Secara kultural, mereka yang masih dalam tahap "berjuang" di usia 20-an atau 30-an, cenderung dianggap sebagai "pesakitan".
Sebaliknya, mereka yang sudah terlihat mapan dan berkeluarga di usia relatif muda cenderung dielu-elukan, bahkan dijadikan "teladan" bagi mereka yang dianggap "pesakitan".
Inilah salah satu sumber masalah "Quarter Life Crisis" yang menurut saya sangat memuakkan. Atas nama "kepedulian", kenyamanan batin dan kesehatan mental seseorang bisa diobrak-abrik seenaknya.
Jika sikap ini dikritisi, cap "kurang ajar" yang didapat. Apa boleh buat, situasi serba salah akan menyergap, meski sebenarnya itu bukan kesalahan kita.
Di sini, kita bisa melihat bersama, salah satu sumber "Quarter Life Crisis" adalah "sesat pikir" yang datang dari perbandingan secara "apple to apple", yang jelas tidak proporsional dan objektif. Jika terlalu dituruti, ini hanya akan meracuni pikiran kita.
Sebagai contoh, seseorang yang terlihat mapan dan sudah berkeluarga di usia relatif muda, belum tentu lebih baik dari mereka yang masih dalam tahap "berjuang".
Bisa jadi, mereka sebenarnya lebih menderita, karena punya beban hidup lebih berat, atau bahkan belum siap mental menjalani semuanya.
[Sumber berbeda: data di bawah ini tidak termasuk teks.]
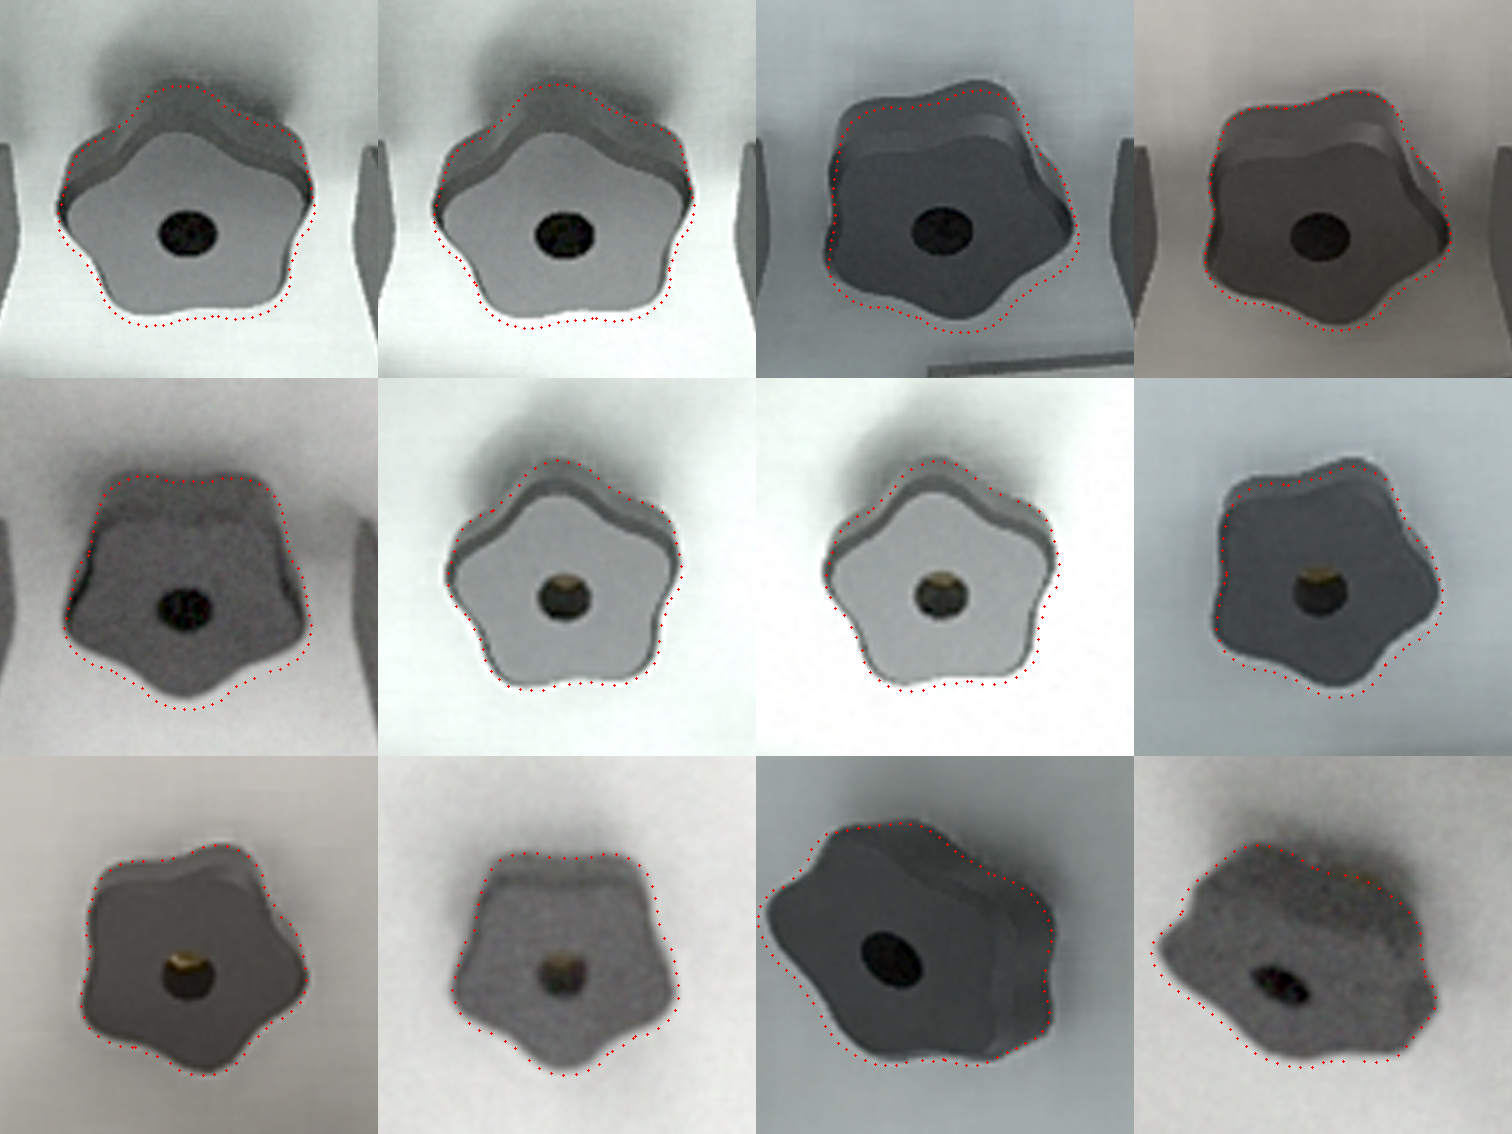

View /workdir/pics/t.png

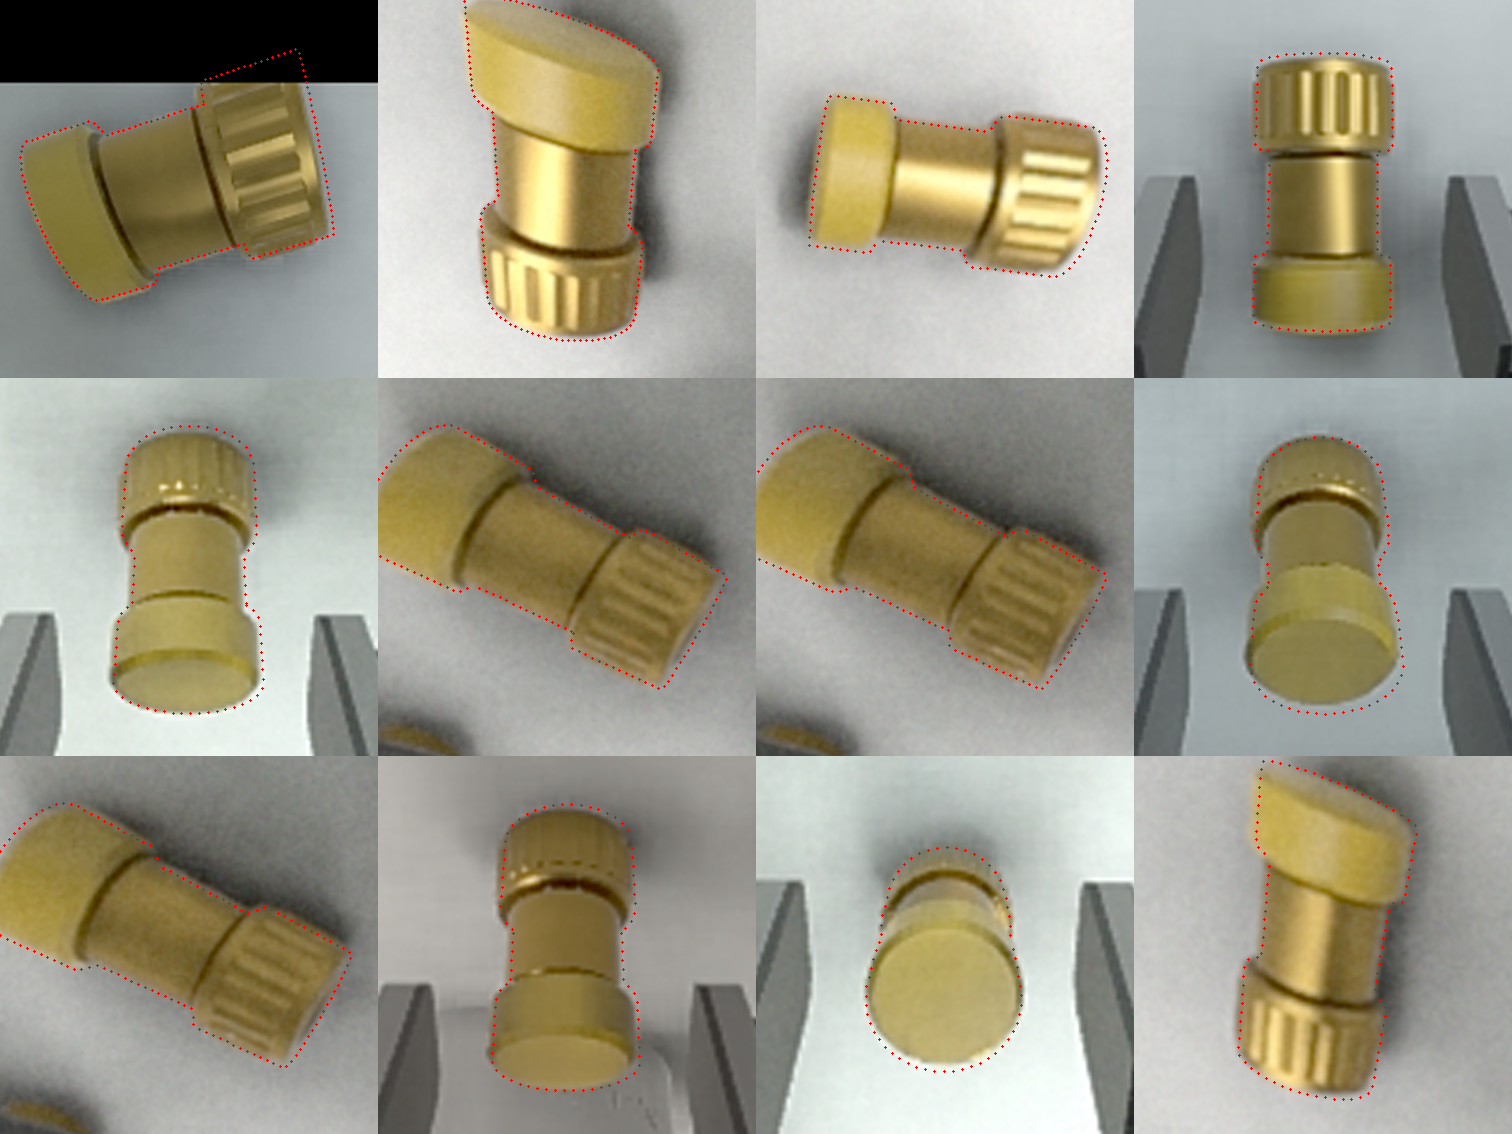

Inilah salah satu faktor, kenapa angka kemiskinan dan perceraian di negara kita masih relatif tinggi.
Masalah ini juga akan terlihat, terutama pada mereka yang masih berpola hidup konsumtif dalam situasi normal.
Jadi, jangan ditanya lagi, bagaimana keadaan mereka di masa tak menentu akibat pandemi Corona seperti sekarang.
Walau gaji bulanannya puluhan juta sekalipun, pasti akan kelimpungan, karena mereka tak bisa mengatur prioritas.
Jika "Quarter Life Crisis" yang berasal dari sesat pikir ini sudah menjadi "racun", mereka yang "meracuni" pikiran ini akan dengan enaknya "cuci tangan", dengan menganggap kita terlalu memikirkan, padahal merekalah yang terus merecoki. Sungguh memuakkan.